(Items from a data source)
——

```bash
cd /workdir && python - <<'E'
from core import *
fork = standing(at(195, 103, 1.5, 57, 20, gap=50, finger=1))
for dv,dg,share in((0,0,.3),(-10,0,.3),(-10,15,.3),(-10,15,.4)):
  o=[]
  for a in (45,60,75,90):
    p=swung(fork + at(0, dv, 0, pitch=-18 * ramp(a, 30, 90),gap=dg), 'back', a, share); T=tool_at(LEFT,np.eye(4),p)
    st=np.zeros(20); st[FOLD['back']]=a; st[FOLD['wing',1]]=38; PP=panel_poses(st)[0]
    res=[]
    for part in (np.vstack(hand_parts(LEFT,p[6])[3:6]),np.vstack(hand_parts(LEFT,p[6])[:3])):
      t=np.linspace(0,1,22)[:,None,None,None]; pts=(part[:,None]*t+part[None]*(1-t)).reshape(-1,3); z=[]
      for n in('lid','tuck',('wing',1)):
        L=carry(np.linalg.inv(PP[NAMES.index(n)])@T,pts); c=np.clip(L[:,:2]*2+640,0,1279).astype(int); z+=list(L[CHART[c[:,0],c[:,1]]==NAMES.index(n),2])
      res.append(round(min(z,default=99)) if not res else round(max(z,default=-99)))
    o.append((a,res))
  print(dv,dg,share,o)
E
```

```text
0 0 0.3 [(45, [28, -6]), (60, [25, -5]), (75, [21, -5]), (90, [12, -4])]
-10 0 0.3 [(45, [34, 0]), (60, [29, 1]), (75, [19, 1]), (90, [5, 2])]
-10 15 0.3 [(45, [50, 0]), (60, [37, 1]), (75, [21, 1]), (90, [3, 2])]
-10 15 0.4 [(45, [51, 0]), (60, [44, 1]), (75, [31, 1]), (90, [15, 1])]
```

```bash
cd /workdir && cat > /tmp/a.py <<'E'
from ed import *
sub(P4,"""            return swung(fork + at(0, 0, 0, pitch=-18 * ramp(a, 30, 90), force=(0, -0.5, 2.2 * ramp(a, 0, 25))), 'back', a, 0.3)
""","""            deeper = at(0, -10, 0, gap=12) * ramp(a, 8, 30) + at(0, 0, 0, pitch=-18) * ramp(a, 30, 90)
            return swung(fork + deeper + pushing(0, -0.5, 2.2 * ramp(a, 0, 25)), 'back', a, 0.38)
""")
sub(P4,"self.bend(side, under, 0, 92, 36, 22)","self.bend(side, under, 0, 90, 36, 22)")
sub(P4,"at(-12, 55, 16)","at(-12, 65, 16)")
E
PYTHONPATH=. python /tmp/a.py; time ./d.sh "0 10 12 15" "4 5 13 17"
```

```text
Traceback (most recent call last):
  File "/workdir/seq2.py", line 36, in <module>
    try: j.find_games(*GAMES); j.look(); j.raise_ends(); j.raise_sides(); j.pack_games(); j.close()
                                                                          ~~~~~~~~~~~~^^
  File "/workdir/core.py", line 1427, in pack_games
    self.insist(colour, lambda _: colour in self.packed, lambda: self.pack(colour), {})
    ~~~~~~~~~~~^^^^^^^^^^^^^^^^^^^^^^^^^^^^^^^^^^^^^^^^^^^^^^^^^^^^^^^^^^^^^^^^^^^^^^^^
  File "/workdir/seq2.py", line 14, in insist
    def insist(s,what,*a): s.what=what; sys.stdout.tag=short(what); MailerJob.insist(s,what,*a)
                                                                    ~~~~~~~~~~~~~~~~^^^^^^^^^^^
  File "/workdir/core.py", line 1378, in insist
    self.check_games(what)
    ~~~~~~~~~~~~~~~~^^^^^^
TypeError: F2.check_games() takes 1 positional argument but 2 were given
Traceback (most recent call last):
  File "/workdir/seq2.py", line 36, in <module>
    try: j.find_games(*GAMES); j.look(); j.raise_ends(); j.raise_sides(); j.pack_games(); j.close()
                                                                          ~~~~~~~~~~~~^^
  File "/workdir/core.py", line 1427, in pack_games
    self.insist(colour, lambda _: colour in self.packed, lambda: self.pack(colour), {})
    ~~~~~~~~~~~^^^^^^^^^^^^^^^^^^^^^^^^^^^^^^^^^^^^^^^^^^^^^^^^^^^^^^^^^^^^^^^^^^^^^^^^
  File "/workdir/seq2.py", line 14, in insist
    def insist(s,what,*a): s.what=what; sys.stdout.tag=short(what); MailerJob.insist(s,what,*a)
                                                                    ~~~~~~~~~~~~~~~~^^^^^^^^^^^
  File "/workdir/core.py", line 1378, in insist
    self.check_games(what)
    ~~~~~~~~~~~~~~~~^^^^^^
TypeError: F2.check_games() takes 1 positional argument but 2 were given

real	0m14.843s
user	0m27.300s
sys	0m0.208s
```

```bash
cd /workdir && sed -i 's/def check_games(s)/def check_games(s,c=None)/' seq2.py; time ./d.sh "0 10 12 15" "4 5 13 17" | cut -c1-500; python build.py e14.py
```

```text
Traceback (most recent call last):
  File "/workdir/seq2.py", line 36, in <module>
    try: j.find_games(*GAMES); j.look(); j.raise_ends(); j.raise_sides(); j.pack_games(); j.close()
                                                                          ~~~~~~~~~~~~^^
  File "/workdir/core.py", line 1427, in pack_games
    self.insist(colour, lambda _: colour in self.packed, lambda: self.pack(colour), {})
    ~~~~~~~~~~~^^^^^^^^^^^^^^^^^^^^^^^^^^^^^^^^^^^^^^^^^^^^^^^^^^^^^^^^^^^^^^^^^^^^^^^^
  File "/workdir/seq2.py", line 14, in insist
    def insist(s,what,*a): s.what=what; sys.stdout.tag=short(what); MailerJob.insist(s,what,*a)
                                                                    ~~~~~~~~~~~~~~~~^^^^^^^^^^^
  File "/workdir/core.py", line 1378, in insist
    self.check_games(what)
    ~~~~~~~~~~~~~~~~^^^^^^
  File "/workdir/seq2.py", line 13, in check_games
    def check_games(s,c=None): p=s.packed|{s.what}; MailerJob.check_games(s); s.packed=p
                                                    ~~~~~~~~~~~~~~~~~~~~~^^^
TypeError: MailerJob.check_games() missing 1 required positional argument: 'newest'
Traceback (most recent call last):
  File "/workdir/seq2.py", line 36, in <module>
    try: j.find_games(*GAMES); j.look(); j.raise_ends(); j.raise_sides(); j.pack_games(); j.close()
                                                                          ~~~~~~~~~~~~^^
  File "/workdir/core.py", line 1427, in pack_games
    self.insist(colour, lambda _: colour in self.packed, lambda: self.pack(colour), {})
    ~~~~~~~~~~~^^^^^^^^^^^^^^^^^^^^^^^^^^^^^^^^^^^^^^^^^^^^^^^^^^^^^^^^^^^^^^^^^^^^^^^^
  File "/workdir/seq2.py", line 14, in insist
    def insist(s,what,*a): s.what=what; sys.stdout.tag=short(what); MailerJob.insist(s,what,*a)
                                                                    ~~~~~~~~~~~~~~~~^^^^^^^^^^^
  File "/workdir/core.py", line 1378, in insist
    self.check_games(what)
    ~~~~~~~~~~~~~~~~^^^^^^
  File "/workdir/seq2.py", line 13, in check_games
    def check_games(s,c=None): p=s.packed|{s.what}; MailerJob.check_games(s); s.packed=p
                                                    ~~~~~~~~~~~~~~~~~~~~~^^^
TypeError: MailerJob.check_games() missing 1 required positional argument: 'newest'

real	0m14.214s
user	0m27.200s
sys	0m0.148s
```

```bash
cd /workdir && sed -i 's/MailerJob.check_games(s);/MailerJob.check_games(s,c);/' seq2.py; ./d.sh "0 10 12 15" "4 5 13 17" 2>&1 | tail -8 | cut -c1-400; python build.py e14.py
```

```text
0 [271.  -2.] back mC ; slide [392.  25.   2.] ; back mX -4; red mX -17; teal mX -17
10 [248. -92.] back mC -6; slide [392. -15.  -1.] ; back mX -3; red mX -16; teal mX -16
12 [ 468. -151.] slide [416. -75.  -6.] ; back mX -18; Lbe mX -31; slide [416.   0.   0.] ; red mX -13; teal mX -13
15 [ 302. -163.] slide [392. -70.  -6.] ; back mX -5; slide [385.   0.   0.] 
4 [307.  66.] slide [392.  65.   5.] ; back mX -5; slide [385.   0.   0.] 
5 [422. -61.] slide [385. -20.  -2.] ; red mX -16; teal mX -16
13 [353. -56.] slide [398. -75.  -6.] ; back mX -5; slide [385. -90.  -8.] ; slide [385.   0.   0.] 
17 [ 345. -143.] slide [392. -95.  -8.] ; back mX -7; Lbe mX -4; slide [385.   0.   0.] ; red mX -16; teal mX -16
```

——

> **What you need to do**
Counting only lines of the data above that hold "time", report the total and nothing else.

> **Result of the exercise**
2